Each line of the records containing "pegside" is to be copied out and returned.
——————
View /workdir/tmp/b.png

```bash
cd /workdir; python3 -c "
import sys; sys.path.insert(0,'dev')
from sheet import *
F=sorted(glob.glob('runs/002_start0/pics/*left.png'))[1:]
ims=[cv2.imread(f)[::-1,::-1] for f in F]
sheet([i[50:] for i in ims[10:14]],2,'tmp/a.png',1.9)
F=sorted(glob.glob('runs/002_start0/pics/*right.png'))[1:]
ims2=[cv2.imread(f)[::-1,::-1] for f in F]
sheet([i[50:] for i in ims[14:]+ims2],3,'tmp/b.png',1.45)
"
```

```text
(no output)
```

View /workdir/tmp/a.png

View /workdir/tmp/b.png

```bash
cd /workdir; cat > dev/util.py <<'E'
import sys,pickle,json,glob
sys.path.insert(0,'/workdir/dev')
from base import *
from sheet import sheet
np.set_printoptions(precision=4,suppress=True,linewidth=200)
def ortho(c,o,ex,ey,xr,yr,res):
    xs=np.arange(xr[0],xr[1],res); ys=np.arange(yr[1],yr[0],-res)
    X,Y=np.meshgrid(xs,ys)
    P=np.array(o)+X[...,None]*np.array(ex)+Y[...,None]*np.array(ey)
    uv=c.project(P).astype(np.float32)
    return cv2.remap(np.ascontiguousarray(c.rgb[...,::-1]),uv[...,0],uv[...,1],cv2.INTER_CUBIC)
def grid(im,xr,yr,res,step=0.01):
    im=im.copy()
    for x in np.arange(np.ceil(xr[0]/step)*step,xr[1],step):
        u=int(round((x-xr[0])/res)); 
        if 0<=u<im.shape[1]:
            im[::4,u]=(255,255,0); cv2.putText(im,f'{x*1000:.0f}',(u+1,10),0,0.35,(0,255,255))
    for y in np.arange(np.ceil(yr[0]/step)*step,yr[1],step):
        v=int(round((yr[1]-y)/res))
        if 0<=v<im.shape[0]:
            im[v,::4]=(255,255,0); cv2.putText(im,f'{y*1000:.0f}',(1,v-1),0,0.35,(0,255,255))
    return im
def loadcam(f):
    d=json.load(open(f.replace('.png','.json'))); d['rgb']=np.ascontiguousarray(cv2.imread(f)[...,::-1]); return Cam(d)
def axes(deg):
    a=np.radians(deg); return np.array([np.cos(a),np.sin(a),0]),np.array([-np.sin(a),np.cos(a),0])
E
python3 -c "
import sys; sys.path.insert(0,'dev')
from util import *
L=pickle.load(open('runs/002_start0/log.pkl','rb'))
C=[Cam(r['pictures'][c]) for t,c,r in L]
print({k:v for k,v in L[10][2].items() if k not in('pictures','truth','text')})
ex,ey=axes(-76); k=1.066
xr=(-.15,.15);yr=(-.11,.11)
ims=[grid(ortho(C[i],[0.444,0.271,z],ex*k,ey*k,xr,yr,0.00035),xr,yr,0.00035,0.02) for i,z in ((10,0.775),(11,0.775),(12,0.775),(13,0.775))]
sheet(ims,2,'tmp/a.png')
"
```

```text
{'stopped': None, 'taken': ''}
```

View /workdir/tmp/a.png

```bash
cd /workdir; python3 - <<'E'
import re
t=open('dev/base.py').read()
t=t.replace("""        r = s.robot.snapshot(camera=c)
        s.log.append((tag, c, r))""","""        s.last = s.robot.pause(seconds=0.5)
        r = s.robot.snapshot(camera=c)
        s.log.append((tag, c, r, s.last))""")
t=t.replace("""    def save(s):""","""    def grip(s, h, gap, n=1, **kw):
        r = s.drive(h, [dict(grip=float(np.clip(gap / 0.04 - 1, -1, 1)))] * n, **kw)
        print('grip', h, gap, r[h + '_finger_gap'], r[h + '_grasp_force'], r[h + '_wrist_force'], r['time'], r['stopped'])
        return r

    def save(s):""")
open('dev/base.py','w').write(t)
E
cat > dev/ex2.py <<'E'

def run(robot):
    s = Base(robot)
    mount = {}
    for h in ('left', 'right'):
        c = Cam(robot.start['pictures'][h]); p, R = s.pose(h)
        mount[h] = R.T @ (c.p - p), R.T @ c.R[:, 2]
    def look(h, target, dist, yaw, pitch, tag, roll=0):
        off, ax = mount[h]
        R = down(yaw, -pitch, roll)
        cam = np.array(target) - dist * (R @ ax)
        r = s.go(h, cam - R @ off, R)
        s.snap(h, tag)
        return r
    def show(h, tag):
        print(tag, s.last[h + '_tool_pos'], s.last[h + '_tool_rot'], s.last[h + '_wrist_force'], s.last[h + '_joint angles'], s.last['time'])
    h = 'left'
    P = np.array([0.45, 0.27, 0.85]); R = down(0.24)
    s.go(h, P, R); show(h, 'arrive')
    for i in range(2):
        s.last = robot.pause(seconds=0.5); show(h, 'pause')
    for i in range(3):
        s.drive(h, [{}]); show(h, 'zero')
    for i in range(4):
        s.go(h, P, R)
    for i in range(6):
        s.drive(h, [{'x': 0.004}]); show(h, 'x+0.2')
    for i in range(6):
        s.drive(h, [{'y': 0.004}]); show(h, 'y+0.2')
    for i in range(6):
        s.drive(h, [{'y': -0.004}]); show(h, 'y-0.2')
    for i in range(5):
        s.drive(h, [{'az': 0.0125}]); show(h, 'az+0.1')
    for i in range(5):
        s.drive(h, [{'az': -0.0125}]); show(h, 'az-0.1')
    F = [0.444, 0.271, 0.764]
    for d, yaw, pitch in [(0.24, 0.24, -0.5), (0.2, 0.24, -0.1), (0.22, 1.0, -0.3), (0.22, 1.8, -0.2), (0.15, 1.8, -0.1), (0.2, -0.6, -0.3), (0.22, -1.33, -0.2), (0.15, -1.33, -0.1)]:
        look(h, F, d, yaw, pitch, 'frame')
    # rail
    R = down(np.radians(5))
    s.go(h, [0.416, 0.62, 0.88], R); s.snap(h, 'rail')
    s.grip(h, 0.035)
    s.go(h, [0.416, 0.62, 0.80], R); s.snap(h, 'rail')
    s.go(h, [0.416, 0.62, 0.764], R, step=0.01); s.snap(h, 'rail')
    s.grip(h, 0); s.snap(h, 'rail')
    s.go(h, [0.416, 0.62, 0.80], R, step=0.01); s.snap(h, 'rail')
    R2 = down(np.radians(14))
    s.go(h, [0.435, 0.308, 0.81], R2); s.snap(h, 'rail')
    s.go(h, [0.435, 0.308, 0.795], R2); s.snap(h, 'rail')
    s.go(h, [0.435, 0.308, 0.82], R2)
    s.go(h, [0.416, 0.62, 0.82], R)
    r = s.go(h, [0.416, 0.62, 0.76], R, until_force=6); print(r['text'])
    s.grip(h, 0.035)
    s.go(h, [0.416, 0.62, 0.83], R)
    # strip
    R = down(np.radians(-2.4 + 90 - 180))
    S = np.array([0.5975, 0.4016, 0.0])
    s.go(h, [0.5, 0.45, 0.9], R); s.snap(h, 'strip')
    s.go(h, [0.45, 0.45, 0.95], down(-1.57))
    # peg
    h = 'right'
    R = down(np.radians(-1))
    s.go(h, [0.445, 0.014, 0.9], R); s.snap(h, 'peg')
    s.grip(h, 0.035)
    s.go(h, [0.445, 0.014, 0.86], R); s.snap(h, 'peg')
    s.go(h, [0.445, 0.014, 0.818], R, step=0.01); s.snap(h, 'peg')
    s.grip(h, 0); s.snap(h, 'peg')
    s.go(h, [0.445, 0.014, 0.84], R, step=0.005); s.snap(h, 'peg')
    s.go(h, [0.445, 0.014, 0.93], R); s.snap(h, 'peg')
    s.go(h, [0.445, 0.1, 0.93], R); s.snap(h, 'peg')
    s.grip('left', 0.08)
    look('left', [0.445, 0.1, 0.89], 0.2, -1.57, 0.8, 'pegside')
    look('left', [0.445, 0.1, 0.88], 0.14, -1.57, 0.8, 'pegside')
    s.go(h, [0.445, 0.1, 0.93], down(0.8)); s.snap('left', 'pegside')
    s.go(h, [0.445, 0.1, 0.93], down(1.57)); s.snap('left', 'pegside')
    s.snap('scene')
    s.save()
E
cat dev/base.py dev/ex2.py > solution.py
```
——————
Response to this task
    look('left', [0.445, 0.1, 0.89], 0.2, -1.57, 0.8, 'pegside')
    look('left', [0.445, 0.1, 0.88], 0.14, -1.57, 0.8, 'pegside')
    s.go(h, [0.445, 0.1, 0.93], down(0.8)); s.snap('left', 'pegside')
    s.go(h, [0.445, 0.1, 0.93], down(1.57)); s.snap('left', 'pegside')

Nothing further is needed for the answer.